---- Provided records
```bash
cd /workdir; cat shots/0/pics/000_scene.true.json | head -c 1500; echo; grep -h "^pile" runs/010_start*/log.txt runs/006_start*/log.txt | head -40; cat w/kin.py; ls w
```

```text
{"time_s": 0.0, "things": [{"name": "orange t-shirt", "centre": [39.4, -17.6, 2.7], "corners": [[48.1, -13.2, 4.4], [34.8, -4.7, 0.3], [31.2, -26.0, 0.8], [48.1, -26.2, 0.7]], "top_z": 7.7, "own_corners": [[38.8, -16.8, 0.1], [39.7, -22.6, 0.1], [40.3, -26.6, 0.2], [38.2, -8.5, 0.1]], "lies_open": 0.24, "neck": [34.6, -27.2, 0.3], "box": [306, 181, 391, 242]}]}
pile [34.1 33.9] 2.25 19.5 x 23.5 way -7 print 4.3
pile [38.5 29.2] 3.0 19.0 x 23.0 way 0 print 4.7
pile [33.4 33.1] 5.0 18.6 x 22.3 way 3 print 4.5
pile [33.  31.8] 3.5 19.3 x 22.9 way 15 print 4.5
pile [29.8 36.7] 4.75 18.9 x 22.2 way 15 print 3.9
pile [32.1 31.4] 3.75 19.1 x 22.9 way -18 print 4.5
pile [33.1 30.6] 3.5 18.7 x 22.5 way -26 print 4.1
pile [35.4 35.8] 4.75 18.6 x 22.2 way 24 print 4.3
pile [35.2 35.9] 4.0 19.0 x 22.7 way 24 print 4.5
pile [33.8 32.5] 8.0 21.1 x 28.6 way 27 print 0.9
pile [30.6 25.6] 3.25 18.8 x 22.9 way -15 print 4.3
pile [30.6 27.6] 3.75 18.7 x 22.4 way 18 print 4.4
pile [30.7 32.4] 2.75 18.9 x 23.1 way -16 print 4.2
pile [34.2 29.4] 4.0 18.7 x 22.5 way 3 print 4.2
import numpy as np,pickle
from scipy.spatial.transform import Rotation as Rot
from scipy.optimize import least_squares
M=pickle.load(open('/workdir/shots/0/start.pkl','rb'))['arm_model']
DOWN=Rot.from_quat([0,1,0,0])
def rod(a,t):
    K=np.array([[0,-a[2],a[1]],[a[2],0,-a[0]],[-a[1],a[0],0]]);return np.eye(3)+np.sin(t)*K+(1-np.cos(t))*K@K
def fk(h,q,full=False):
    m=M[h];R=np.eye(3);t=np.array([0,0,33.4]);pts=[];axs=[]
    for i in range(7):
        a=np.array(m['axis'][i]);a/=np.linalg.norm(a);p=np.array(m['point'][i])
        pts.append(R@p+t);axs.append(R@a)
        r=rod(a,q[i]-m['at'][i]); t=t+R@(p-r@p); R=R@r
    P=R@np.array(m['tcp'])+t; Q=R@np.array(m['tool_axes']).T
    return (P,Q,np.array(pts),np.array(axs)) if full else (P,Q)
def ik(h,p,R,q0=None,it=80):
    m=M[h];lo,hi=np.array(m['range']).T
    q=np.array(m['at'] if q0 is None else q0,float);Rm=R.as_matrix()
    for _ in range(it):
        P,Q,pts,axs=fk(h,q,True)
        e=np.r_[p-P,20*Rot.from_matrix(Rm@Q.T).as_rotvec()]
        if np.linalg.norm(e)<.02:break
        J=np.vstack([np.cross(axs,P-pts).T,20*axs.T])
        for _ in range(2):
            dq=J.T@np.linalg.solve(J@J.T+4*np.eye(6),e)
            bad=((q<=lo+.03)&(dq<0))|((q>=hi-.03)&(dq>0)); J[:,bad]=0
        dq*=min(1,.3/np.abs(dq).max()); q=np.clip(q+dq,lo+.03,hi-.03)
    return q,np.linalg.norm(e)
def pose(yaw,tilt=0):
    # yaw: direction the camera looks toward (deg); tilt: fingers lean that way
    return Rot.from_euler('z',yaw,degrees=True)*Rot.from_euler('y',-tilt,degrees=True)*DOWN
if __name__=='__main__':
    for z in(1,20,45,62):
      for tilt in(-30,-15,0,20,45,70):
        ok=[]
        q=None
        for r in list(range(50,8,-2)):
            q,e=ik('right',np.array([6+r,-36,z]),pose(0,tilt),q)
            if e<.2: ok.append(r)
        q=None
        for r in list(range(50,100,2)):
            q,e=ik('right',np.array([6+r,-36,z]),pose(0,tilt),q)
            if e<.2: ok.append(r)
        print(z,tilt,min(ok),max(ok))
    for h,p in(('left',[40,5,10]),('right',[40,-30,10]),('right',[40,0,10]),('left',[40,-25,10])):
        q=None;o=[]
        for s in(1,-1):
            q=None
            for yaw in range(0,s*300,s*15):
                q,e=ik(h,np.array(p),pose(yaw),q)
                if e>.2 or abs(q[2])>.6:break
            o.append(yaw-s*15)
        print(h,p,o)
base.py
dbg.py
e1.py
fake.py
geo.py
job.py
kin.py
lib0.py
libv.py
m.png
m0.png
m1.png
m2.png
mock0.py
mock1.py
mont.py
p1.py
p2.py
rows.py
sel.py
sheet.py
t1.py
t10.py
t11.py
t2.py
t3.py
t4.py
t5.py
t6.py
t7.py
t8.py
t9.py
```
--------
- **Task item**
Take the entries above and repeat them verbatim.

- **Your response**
```bash
cd /workdir; cat shots/0/pics/000_scene.true.json | head -c 1500; echo; grep -h "^pile" runs/010_start*/log.txt runs/006_start*/log.txt | head -40; cat w/kin.py; ls w
```

```text
{"time_s": 0.0, "things": [{"name": "orange t-shirt", "centre": [39.4, -17.6, 2.7], "corners": [[48.1, -13.2, 4.4], [34.8, -4.7, 0.3], [31.2, -26.0, 0.8], [48.1, -26.2, 0.7]], "top_z": 7.7, "own_corners": [[38.8, -16.8, 0.1], [39.7, -22.6, 0.1], [40.3, -26.6, 0.2], [38.2, -8.5, 0.1]], "lies_open": 0.24, "neck": [34.6, -27.2, 0.3], "box": [306, 181, 391, 242]}]}
pile [34.1 33.9] 2.25 19.5 x 23.5 way -7 print 4.3
pile [38.5 29.2] 3.0 19.0 x 23.0 way 0 print 4.7
pile [33.4 33.1] 5.0 18.6 x 22.3 way 3 print 4.5
pile [33.  31.8] 3.5 19.3 x 22.9 way 15 print 4.5
pile [29.8 36.7] 4.75 18.9 x 22.2 way 15 print 3.9
pile [32.1 31.4] 3.75 19.1 x 22.9 way -18 print 4.5
pile [33.1 30.6] 3.5 18.7 x 22.5 way -26 print 4.1
pile [35.4 35.8] 4.75 18.6 x 22.2 way 24 print 4.3
pile [35.2 35.9] 4.0 19.0 x 22.7 way 24 print 4.5
pile [33.8 32.5] 8.0 21.1 x 28.6 way 27 print 0.9
pile [30.6 25.6] 3.25 18.8 x 22.9 way -15 print 4.3
pile [30.6 27.6] 3.75 18.7 x 22.4 way 18 print 4.4
pile [30.7 32.4] 2.75 18.9 x 23.1 way -16 print 4.2
pile [34.2 29.4] 4.0 18.7 x 22.5 way 3 print 4.2
import numpy as np,pickle
from scipy.spatial.transform import Rotation as Rot
from scipy.optimize import least_squares
M=pickle.load(open('/workdir/shots/0/start.pkl','rb'))['arm_model']
DOWN=Rot.from_quat([0,1,0,0])
def rod(a,t):
    K=np.array([[0,-a[2],a[1]],[a[2],0,-a[0]],[-a[1],a[0],0]]);return np.eye(3)+np.sin(t)*K+(1-np.cos(t))*K@K
def fk(h,q,full=False):
    m=M[h];R=np.eye(3);t=np.array([0,0,33.4]);pts=[];axs=[]
    for i in range(7):
        a=np.array(m['axis'][i]);a/=np.linalg.norm(a);p=np.array(m['point'][i])
        pts.append(R@p+t);axs.append(R@a)
        r=rod(a,q[i]-m['at'][i]); t=t+R@(p-r@p); R=R@r
    P=R@np.array(m['tcp'])+t; Q=R@np.array(m['tool_axes']).T
    return (P,Q,np.array(pts),np.array(axs)) if full else (P,Q)
def ik(h,p,R,q0=None,it=80):
    m=M[h];lo,hi=np.array(m['range']).T
    q=np.array(m['at'] if q0 is None else q0,float);Rm=R.as_matrix()
    for _ in range(it):
        P,Q,pts,axs=fk(h,q,True)
        e=np.r_[p-P,20*Rot.from_matrix(Rm@Q.T).as_rotvec()]
        if np.linalg.norm(e)<.02:break
        J=np.vstack([np.cross(axs,P-pts).T,20*axs.T])
        for _ in range(2):
            dq=J.T@np.linalg.solve(J@J.T+4*np.eye(6),e)
            bad=((q<=lo+.03)&(dq<0))|((q>=hi-.03)&(dq>0)); J[:,bad]=0
        dq*=min(1,.3/np.abs(dq).max()); q=np.clip(q+dq,lo+.03,hi-.03)
    return q,np.linalg.norm(e)
def pose(yaw,tilt=0):
    # yaw: direction the camera looks toward (deg); tilt: fingers lean that way
    return Rot.from_euler('z',yaw,degrees=True)*Rot.from_euler('y',-tilt,degrees=True)*DOWN
if __name__=='__main__':
    for z in(1,20,45,62):
      for tilt in(-30,-15,0,20,45,70):
        ok=[]
        q=None
        for r in list(range(50,8,-2)):
            q,e=ik('right',np.array([6+r,-36,z]),pose(0,tilt),q)
            if e<.2: ok.append(r)
        q=None
        for r in list(range(50,100,2)):
            q,e=ik('right',np.array([6+r,-36,z]),pose(0,tilt),q)
            if e<.2: ok.append(r)
        print(z,tilt,min(ok),max(ok))
    for h,p in(('left',[40,5,10]),('right',[40,-30,10]),('right',[40,0,10]),('left',[40,-25,10])):
        q=None;o=[]
        for s in(1,-1):
            q=None
            for yaw in range(0,s*300,s*15):
                q,e=ik(h,np.array(p),pose(yaw),q)
                if e>.2 or abs(q[2])>.6:break
            o.append(yaw-s*15)
        print(h,p,o)
base.py
dbg.py
e1.py
fake.py
geo.py
job.py
kin.py
lib0.py
libv.py
m.png
m0.png
m1.png
m2.png
mock0.py
mock1.py
mont.py
p1.py
p2.py
rows.py
sel.py
sheet.py
t1.py
t10.py
t11.py
t2.py
t3.py
t4.py
t5.py
t6.py
t7.py
t8.py
t9.py
```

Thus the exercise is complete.